Moderasi Agama, Solusi atau Ilusi?

Oleh. Ari Rismawati
(Aktivis Muslimah Purwakarta)

Deklarasi gerakan siswa moderat sejumlah madrasah di Kabupaten Purwakarta beberapa bulan lalu langsung ditindaklanjuti. Tidak hanya gerakannya yang makin digencarkan. Ruang diskusi moderasi beragama juga
semakin masif dilakukan. Gerakan moderasi sejak dini kian gencar dilakukan Kantor Kementerian Agama (Kemanag) Kabupaten Purwakarta, seperti yang dilakukan di MAN 1 Kabupaten Purwakarta.

Dilansir Sinar Jabar, Kepala Kemenag Kabupaten Purwakarta, H. Sopian, mengajak kepada seluruh siswa siswi Madrasah Aliyah untuk memiliki jiwa yang moderat. “Bangsa Indonesia yang terdiri dari berbagai macam suku, bahasa dan agama memerlukan cara pandang beragama yang moderat, dimana pemahaman agama dan pengamalan ajaran agama dengan tidak ekstrem, baik ekstrim kanan maupun ekstrem kiri,” ungkap H. Sopian, pada Selasa (31/10/2023).

Moderasi Islam atau Islam moderat merupakan gagasan pemikir-pemikir sekuler-liberalis Barat, terutama mereka yang terlibat aktif dalam proyek pengendalian dan riset kebijakan-kebijakan global.
Istilah “moderasi Islam” Atau Islam moderat merupakan istilah politik untuk melawan Islam.

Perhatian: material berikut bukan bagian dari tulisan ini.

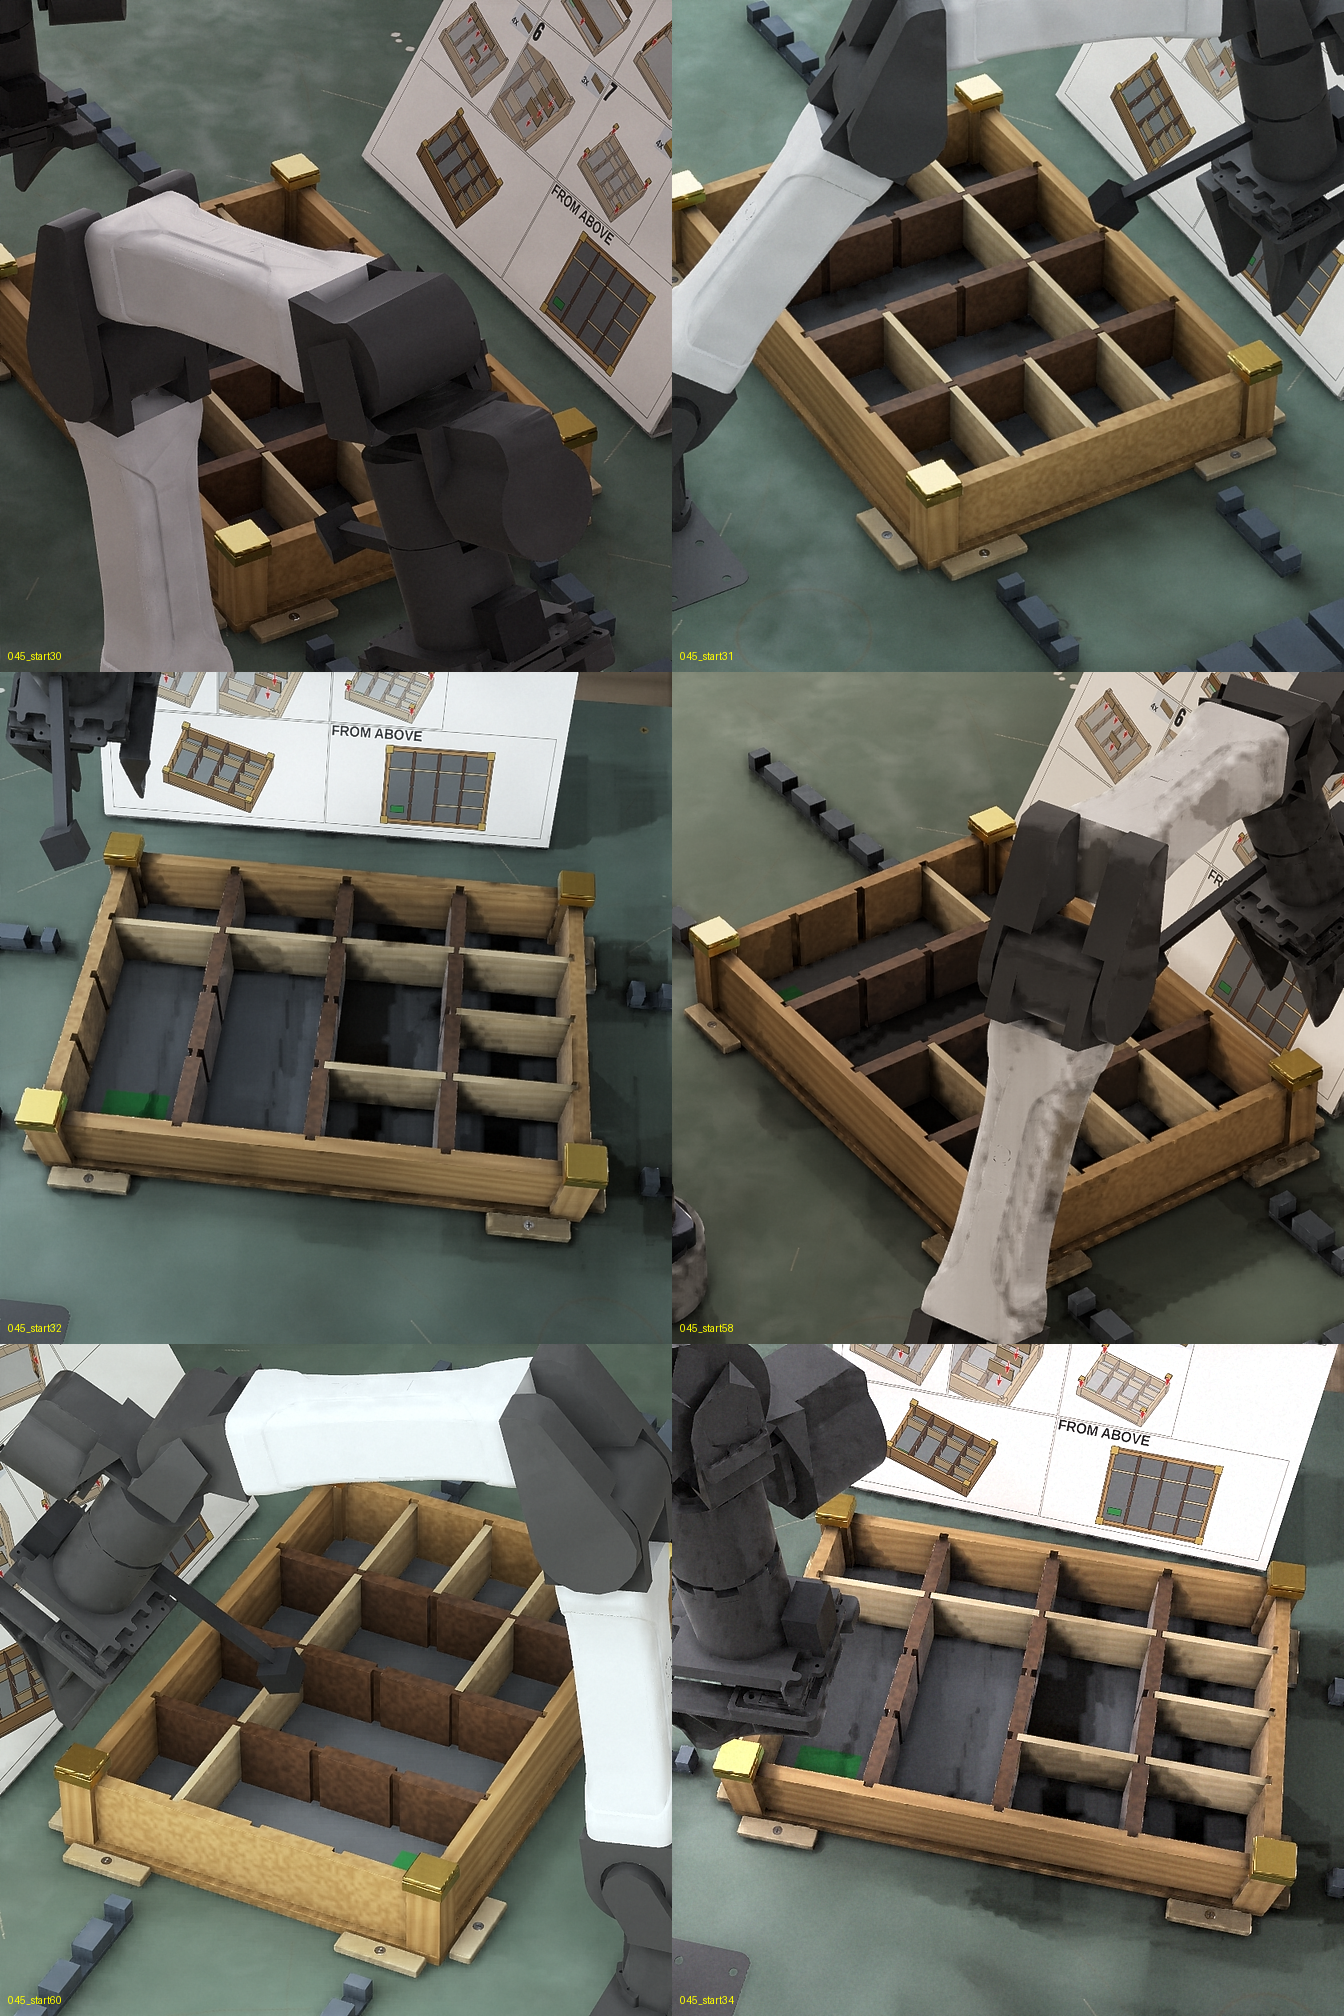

Kemunculan moderasi Islam tidak bisa di pisahkan dari agenda war on terrorism yang digaungkan AS, setelah peristiwa peledakan gedung WTC tahun 2001.

Menurut Janine A Clark, Islam moderat adalah “Islam” Yang menerima sistem demokrasi. Sebaliknya Islam Radikal adalah yang menolak demokrasi dan sekulerisme. Moderasi Islam dalam pengertian ini bermakna membangun Islam yang menerima demokrasi dan kesetaraan gender.

Muslim moderat adalah orang yang menyebarluaskan dimensi-dimensi kunci peradaban demokrasi, termasuk didalamnya gagasan tentang HAM, kesetaraan gender, pluralisme, dan menerima sumber-sumber hukum non
sektarian, serta melawan terorisme dan bentuk-bentuk legitimasi terhadap kekerasan.

Genealogi perang pemikiran ini telah berlangsung tiga abad hingga hari ini. Perang asimetris ini terbukti efektif. Buktinya banyak kalangan intelektual muslim yang terpapar Sekularisme, Liberalisme dan Pluralisme. Ketiga paham ini adalah produk epistemologi Barat untuk mendeskontruksikan ajaran Islam. Itulah mengapa pada tahun 2005, MUI mengeluarkan fatwa haram atas ketiga paham di atas. Secara epistemologi, Islam adalah kebenaran, sedangkan moderasi agama (beragama) adalah kekacauan berpikir.

Pengarusutamaan moderasi agama adalah sia-sia karena merupakan produk gagal paham, dan karenanya pasti akan gagal pula. Umat tidak boleh diam. Harus terus bersuara untuk membungkam sesat pikir ini. Tanpa diberikan embel-embel moderat, Islam adalah agama yang penuh perdamaian, toleransi, adil dan menebarkan kebaikan kepada seluruh alam semesta. Hanya paham demokrasi sekular yang diterapkan saat inilah yang justru menuduh Islam sebagai agama radikal dan anti keagamaan. Islam memberikan ruang pengakuan atas fakta pluralitas sosiologis, namum tidak dengan pluralisme teologis.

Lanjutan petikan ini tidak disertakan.